Hermione wondered whether all bartenders felt like counsellors, or whether she just had one of those auras that invited the confessions of drunken revellers. She patted the distressed girl’s shoulder, making noises of sympathy. She shot Angelina a despairing look; her boss grinned, checked her watch, and nodded.
Hermione waited for the girl’s friend to come back from the toilet and take over comforting her about the latest friendship fallout. Then, quick as a flash, she disappeared through the storeroom and into the fresh, clean air of the courtyard. She breathed in and looked up at the stars, mapping constellations as the minutes of her break trickled by.
“No, Dudley, please -”
Hermione turned at the interruption and saw the silhouette of an overweight man striding towards a vehicle. A smaller, dress-wearing figure was hurrying after, and Hermione watched in shock as the man shoved the woman away from the car and pulled the door closed. The engine roared.
“No! Please - don’t leave me! Don’t leave me!”
The car pulled away at a frightening speed and Hermione worried for a moment that the woman had been run down. She vaulted the fence and found her sitting in a crumpled heap on the floor.
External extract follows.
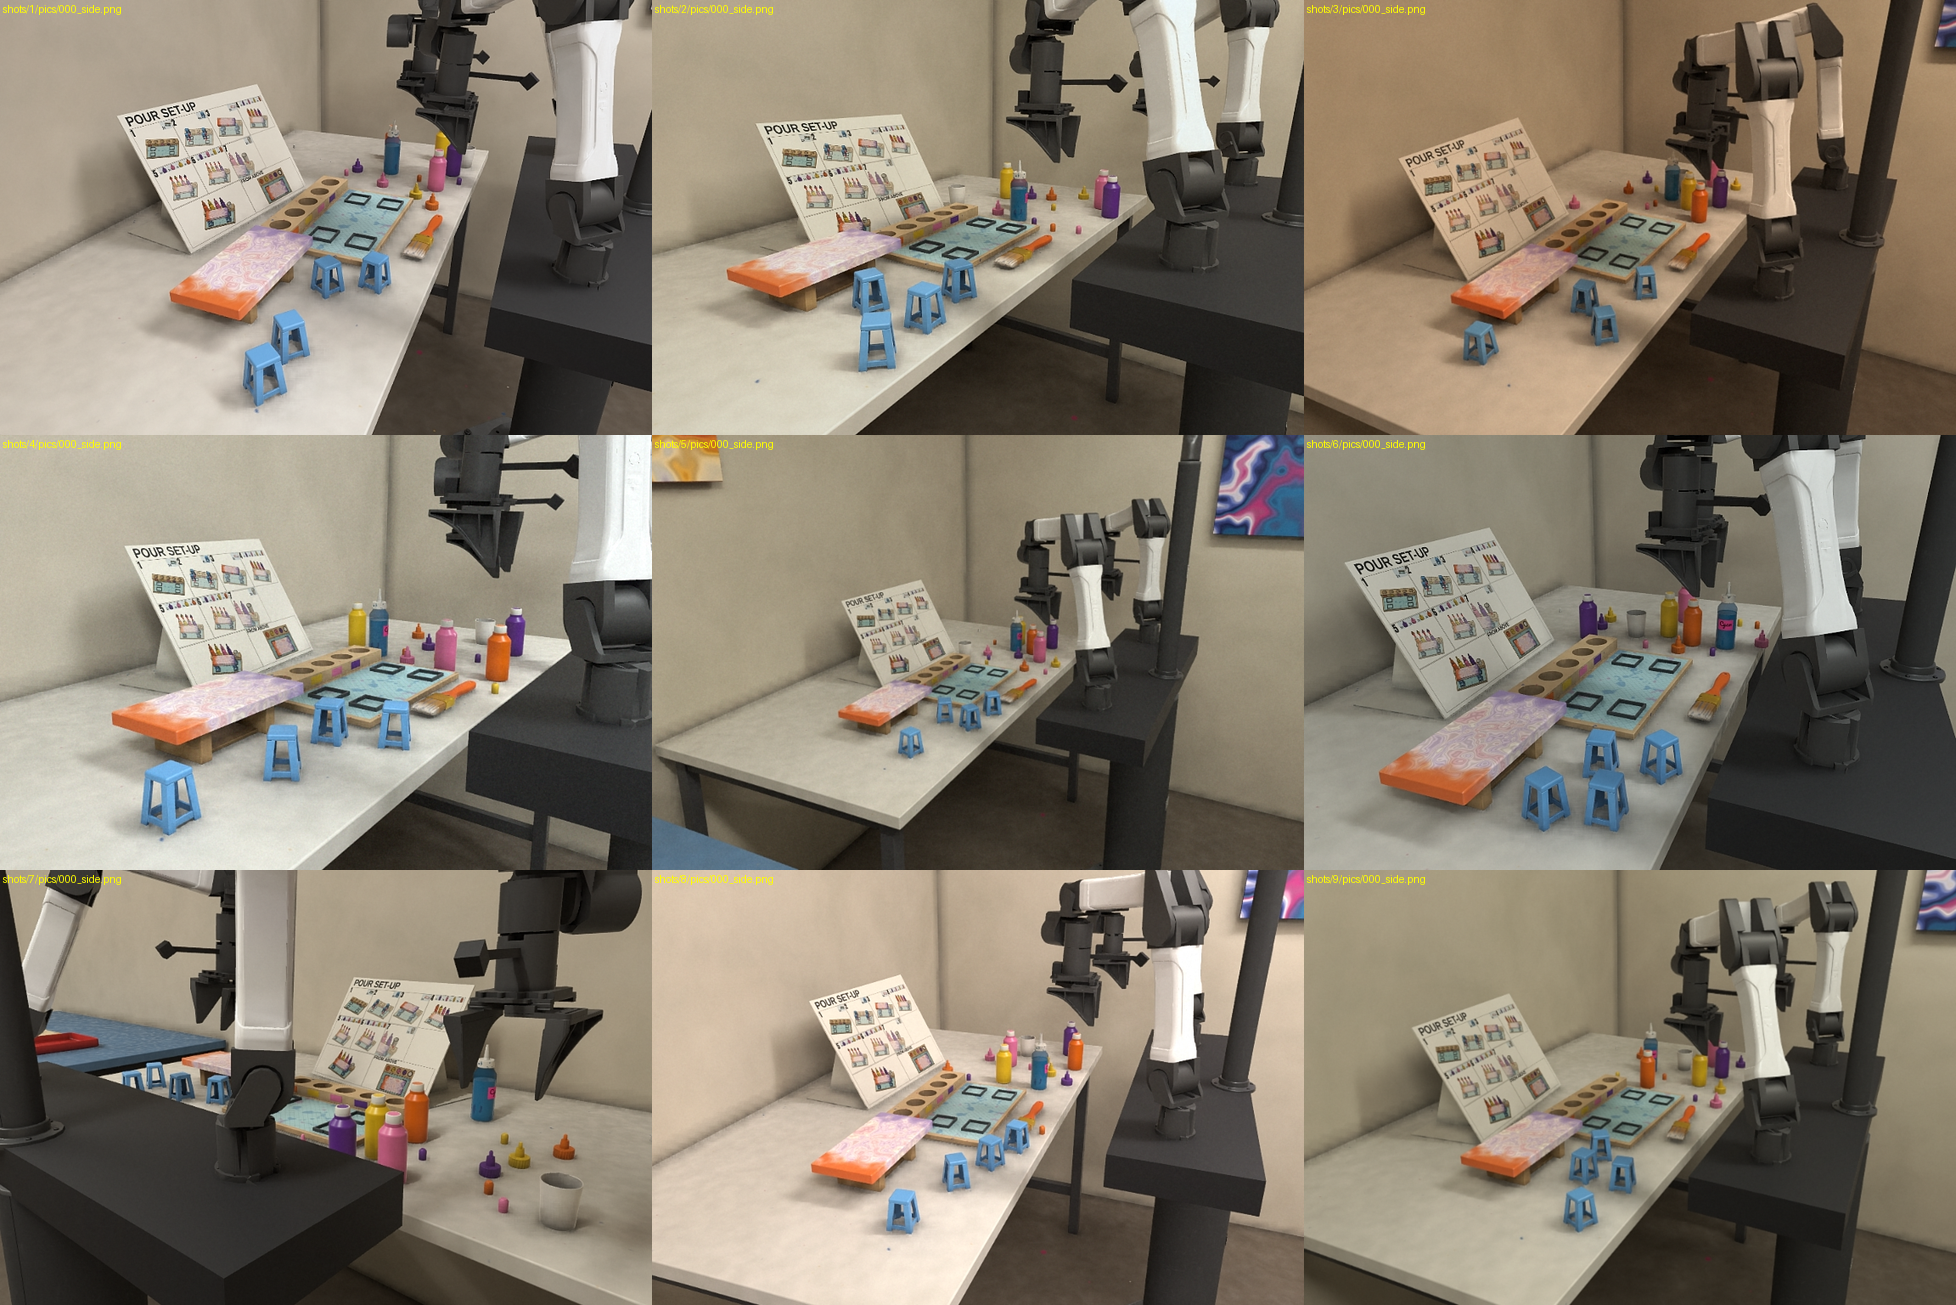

“Are you okay?” Hermione asked quietly.
“He’s gone,” she hiccuped. She only looked Hermione’s own age - late teens at most.
“What’s your name?”
“Jenny.”
“Well, Jenny, it didn’t look like he was treating you very well. Come on, let’s get you inside,” Hermione said, holding her hands out and pulling Jenny to her feet. “You look done in. You need a good meal and a tot of something strong. I’ll sort you a lift home.”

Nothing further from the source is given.